Methods: We suggest a utility-based framework for optimizing borrowing in basket trial designs. As an example, we consider a Bayesian basket trial design by Fujikawa et al. (Biom J, 2020;62(2):330–8) which is based on the beta-binomial model. We demonstrate the use of utility functions for defining a compromise between successfully detecting strata with high response rates (“active strata”) while rejecting strata with low response rates (“inactive strata”). Applying numerical optimization algorithms, these utility functions can be used to find optimal tuning parameters for the borrowing.
Results and conclusion: We conducted an extensive comparison study showing that utility-based optimization is a feasible approach for optimizing information borrowing in basket trial designs. Our approach successfully achieves a compromise between increasing per-stratum power while keeping type-I error inflation moderate. In our study, we also compared the use of grid search to different optimization algorithms and will discuss their performance. Our framework is not unique to Fujikawa’s design and may hence be used for planning basket trial designs in general. Finally, we will also discuss the extension of utility functions to tune sample size and interim analyses, thus allowing simultaneous planning of all aspects of basket trial design in a single framework.
02-dynamic-borrowing-basket: 2
A frequentist approach to dynamic borrowing
Ray Lin1, Ruilin Li2, Jiangeng Huang1, Lu Tian2, Jiawen Zhu1
1Roche, United States of America; 2Stanford University
Background:
There has been growing interest in leveraging external control data to augment a randomized control group data in clinical trials and enable more informative decision making. In recent years, the quality and availability of real-world data have improved steadily as external controls. However, information borrowing by directly pooling such external controls with randomized controls may lead to biased estimates of the treatment effect. Dynamic borrowing methods under the Bayesian framework have been proposed to better control the false positive error. However, the numerical computation and, especially, parameter tuning, of those Bayesian dynamic borrowing methods remain a challenge in practice.
Method:
We present a frequentist interpretation of a Bayesian commensurate prior borrowing approach and describe intrinsic challenges associated with this method from the perspective of optimization. Motivated by this observation, we propose a new dynamic borrowing approach using adaptive lasso. The treatment effect estimate derived from this method follows a known asymptotic distribution, which can be used to construct confidence intervals and conduct hypothesis tests. The proposed approach only needs to solve two convex optimizations problems and thus is easy to implement and computationally efficient. Extensive Monte Carlo simulations were conducted under different settings to evaluate the type I error, power, bias, standard deviation, mean square error (MSE) of treatment effect estimates and effective sample size (ESS).
Results:
We observed highly competitive performance of adaptive lasso compared to Bayesian approaches, in terms of statistical power, bias, MSE, and ESS. An illustration example using actual trial data also suggested the adaptive lasso produces similar estimates as the Bayesian approaches, yet with much less computation time and resources. Methods for parameter tuning are also thoroughly discussed based on results from the stimulation studies.
Conclusion:
We have developed a novel frequentist dynamic borrowing method based on the adaptive lasso methodology. This approach boosts the accuracy of treatment effect estimation by borrowing information from external controls. It is easy to implement, runs substantially faster than Bayesian approaches, and allows frequentist asymptotic inference. While it is theoretically impossible to have an estimator that always outperforms a Bayesian estimator (and vise versa), we have demonstrated through extensive simulations that with appropriate choices of tuning parameters, the operating characteristics of our approach is highly competitive compared to conventional Bayesian approaches.

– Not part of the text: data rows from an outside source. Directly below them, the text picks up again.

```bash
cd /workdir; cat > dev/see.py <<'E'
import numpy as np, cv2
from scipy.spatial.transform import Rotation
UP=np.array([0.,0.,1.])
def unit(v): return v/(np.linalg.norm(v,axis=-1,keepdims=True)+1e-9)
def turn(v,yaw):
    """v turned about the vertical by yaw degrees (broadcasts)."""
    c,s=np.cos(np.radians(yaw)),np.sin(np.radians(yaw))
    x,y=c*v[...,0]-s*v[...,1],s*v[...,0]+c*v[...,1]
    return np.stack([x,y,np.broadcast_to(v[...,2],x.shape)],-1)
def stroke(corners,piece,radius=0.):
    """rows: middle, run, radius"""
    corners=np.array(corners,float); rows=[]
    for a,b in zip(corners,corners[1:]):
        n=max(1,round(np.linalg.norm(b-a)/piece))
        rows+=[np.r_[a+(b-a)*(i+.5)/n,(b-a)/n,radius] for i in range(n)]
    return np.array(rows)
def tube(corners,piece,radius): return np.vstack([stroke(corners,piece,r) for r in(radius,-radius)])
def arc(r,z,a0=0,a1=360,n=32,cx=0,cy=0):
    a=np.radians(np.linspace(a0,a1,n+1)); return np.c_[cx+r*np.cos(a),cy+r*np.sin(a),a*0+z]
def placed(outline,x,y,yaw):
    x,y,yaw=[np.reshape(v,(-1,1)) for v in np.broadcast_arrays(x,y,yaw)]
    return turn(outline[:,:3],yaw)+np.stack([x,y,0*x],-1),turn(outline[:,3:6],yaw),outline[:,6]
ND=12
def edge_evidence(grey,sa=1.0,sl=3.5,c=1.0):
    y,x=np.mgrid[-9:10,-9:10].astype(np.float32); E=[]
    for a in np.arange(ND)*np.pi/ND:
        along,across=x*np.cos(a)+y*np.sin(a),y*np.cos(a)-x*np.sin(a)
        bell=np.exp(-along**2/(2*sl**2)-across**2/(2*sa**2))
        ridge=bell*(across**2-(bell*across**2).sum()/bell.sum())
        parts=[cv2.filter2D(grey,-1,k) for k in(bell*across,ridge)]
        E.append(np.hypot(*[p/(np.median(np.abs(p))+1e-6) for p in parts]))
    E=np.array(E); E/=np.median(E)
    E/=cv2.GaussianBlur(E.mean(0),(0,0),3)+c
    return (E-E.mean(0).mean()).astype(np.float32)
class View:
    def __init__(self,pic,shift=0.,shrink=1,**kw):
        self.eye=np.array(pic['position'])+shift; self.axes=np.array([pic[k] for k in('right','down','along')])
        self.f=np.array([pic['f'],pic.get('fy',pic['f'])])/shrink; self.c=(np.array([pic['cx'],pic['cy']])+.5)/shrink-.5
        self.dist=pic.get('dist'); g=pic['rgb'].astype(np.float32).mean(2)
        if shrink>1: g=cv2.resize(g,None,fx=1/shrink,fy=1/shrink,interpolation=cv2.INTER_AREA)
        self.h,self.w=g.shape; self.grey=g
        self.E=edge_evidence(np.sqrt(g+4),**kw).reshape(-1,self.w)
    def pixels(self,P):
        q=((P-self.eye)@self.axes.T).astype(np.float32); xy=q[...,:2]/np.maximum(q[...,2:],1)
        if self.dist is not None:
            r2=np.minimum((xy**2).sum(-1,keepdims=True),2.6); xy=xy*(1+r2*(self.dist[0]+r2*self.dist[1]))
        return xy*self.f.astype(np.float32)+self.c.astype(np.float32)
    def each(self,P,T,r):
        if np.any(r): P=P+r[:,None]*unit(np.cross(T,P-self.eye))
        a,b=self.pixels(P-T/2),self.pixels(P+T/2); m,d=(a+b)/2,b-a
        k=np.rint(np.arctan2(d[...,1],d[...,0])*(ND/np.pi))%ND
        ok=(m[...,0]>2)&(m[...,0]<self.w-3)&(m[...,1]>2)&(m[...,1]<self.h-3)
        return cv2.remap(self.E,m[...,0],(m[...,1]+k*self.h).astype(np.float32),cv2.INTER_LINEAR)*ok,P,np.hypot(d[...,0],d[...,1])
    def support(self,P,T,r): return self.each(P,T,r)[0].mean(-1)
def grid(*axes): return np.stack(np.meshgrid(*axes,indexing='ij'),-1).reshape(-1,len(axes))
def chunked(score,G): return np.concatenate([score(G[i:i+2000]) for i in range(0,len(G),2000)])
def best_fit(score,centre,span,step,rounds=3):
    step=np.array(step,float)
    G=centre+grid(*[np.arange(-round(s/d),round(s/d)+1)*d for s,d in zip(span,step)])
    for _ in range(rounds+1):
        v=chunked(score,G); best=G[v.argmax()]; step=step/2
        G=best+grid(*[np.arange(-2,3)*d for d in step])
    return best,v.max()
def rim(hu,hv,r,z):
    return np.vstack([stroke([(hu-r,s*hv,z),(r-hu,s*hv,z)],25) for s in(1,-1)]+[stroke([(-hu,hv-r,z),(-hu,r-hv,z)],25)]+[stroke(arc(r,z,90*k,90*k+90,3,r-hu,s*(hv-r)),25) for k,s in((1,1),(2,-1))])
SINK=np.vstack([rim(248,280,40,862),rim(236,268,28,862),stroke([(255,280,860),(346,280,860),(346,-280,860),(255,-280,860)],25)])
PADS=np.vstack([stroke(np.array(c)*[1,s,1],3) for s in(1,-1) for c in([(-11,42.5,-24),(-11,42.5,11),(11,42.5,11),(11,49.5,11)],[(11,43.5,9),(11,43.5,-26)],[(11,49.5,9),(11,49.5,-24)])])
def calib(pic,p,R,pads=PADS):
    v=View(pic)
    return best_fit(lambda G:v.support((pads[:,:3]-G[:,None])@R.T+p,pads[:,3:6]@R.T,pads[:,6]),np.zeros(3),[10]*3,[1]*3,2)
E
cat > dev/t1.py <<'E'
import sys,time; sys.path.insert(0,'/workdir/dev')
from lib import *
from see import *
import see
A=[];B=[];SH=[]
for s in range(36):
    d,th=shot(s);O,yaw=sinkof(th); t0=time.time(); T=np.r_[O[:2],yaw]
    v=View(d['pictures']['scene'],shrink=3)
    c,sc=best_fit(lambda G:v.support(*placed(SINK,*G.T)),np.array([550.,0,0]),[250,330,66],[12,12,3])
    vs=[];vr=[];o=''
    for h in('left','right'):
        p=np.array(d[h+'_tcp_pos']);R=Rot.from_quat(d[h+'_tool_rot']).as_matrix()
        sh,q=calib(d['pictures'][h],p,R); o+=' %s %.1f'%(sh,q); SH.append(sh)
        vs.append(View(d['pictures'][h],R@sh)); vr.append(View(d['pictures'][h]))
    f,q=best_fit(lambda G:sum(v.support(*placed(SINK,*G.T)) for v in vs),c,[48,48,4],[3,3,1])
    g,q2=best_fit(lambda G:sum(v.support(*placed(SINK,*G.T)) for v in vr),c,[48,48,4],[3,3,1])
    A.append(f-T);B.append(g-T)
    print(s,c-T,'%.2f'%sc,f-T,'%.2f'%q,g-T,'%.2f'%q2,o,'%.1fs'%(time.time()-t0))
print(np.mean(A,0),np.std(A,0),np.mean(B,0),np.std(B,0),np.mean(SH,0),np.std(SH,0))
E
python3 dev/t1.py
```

02-dynamic-borrowing-basket: 3
A Power Prior Based Basket Trial Design for Unequal Sample Sizes
Sabrina Schmitt1,2, Lukas Baumann1
1University of Heidelberg, Germany; 2University of Würzburg, Germany
Background:
Basket trials examine the efficacy of a single intervention simultaneously in several patient subgroups, called baskets. They are currently mostly applied in oncology, where the assignment to the baskets is based on matching medical characteristics such as a common mutation. This can result in small sample sizes within baskets that are also likely to differ. Several designs for the analysis of basket trials have been proposed in the literature that share information across baskets to increase power. Most designs utilise Bayesian methods, such as hierarchical modelling and model averaging. The recently proposed power prior design uses empirical Bayes methods to increase the computational efficacy compared to fully Bayesian designs. This design incorporates data from all baskets using a weighted likelihood that shares information according to the similarity of the individual baskets. However, if the sample sizes differ, there is a risk that the information from the small baskets will be overlaid by that from the large baskets.
Methods:
We extend the power prior design by applying a weighting method, previously suggested for sharing information from historical data, that accounts for unequal sample sizes by limiting the amount of information shared between baskets. The new weights take the pairwise ratio of sample sizes per basket into account, such that the effective sample size that is shared per basket cannot exceed the sample size of the basket of interest. Using a simulation study, we systematically compare the power prior design with previously suggested weights and the new information-limiting weighting method to other Bayesian basket trial designs with respect to the expected number of correct decisions, type 1 error rates and power. We consider a range of different scenarios with different true response probabilities and sample sizes across baskets.
Results:
The results of the simulation study show that the new information-limiting weights improve the results of the original power prior design. In terms of the expected number of correct decisions, the improved power prior design performs slightly better than the competing designs in all sample size scenarios. In scenarios with some active and some inactive baskets, the inflation of the type 1 error rates is less severe than with unlimited sharing.
Conclusion:
The proposed basket trial design shows promising performance in the investigated scenarios and is computationally less expensive than fully Bayesian designs. It can therefore be considered for the analysis of basket trials with unequal sample sizes.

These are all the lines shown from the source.